Dec. 13 2012 09:38 AM
anna from new york

This babbling about empathy is irritating. How can you teach children about empathy in a country of wrong values? In one of the most liberal states the governor is against raising of minimal wage (while his ... whatever approaches the victims with some Thanksgiving dinner - sure it will help people on minimal wage without any benefits) and the population loves, loves, loves the entire scheme.

Dec. 13 2012 09:27 AM
unkerjay from Puget Sound, WA

There's a school of thought that to get ahead requires a degree of dog eat dog mentality, to be a leader requires a degree of amorality, of psychopathy, a resistance to fragility (not to mention the "sand in the face - Charles Atlas" effect):

"The Wisdom of Psychopaths: What Saints, Spies, and Serial Killers Can Teach Us About Success"

"Antifragile: Things That Gain from Disorder"

"The War Against Boys" (The Atlantic")

"Leadership is Amoral, or Why You Want Them On That Wall…" (Fistful of Talent)

We don't do a very good job of rewarding empathy. Subsequently we don't much value empathy.

Empathy isn't seen as being a prerequisite to success in life (personal or professional).

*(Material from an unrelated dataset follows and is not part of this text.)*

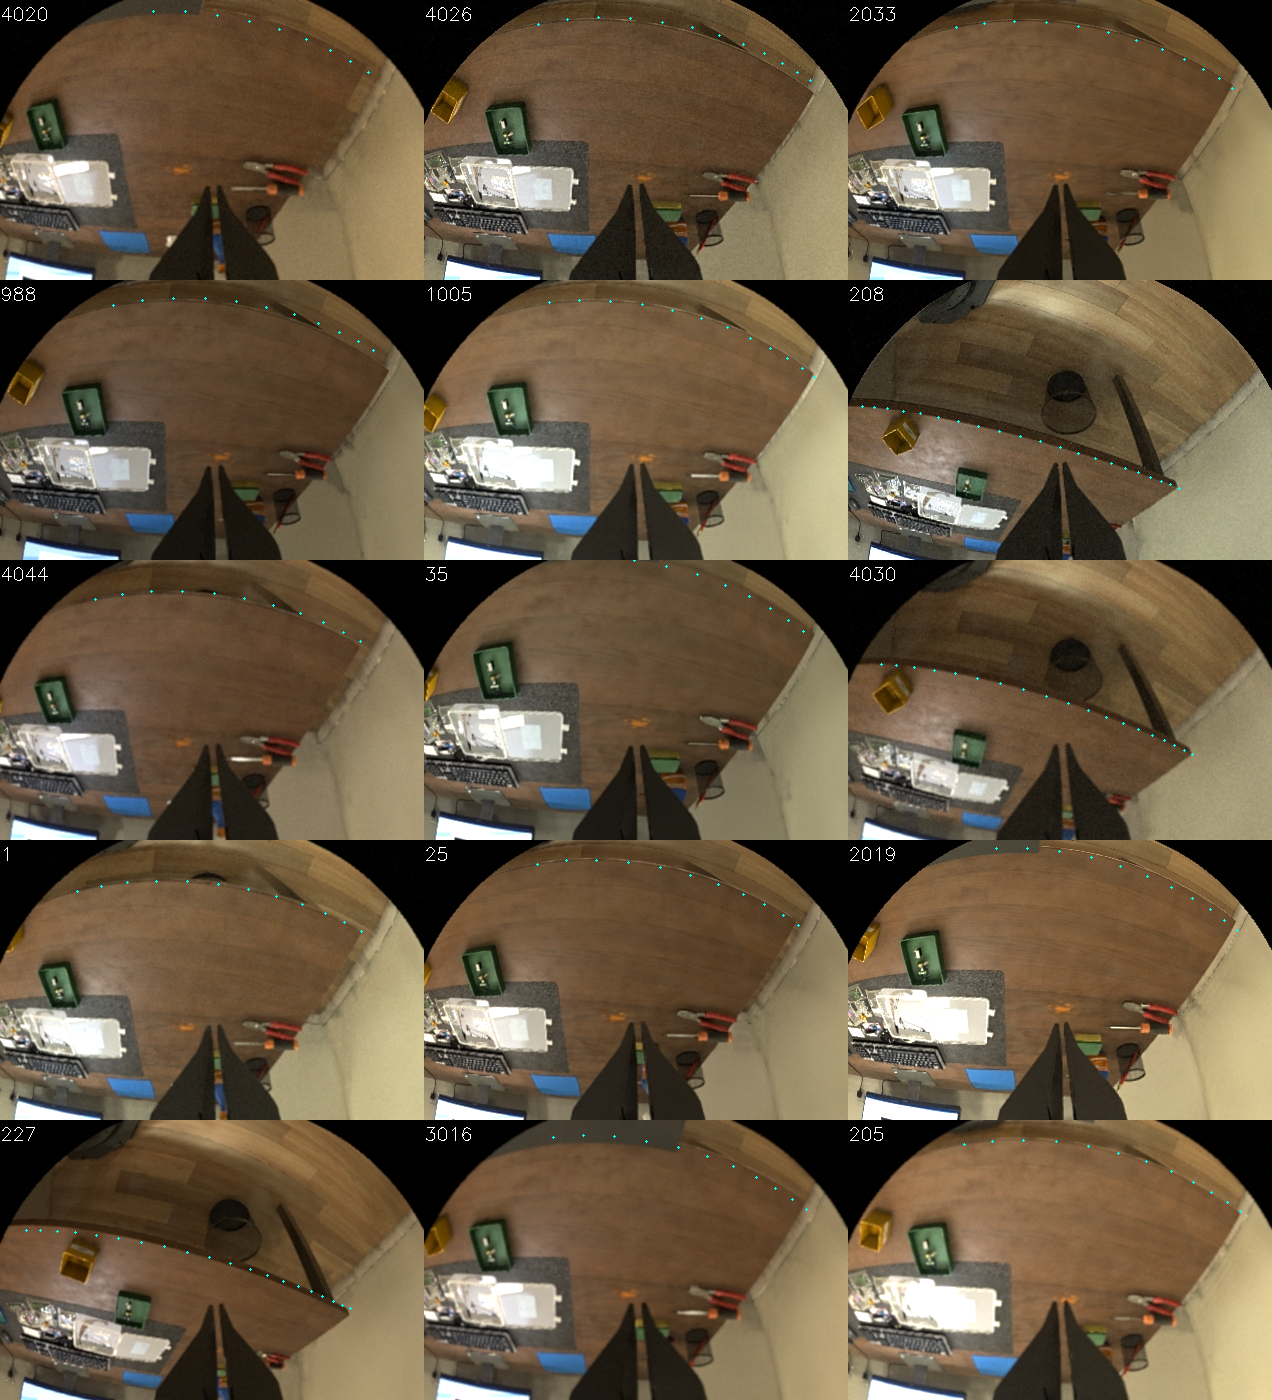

The phrase "bleeding heart liberal" supports the point. So, for that matter too, does, "right wing wacko" or "right wing extremist".

In war, I learned, that who one would consider an enemy to be killed was dehumanized as part of that process. Look at almost every conflict we've been in, and the associated derisive slang for the Japanese, the Germans, the Italians, middle eastern combatants.

Empathy's got an uphill battle against conventional "wisdom" (or lack thereof).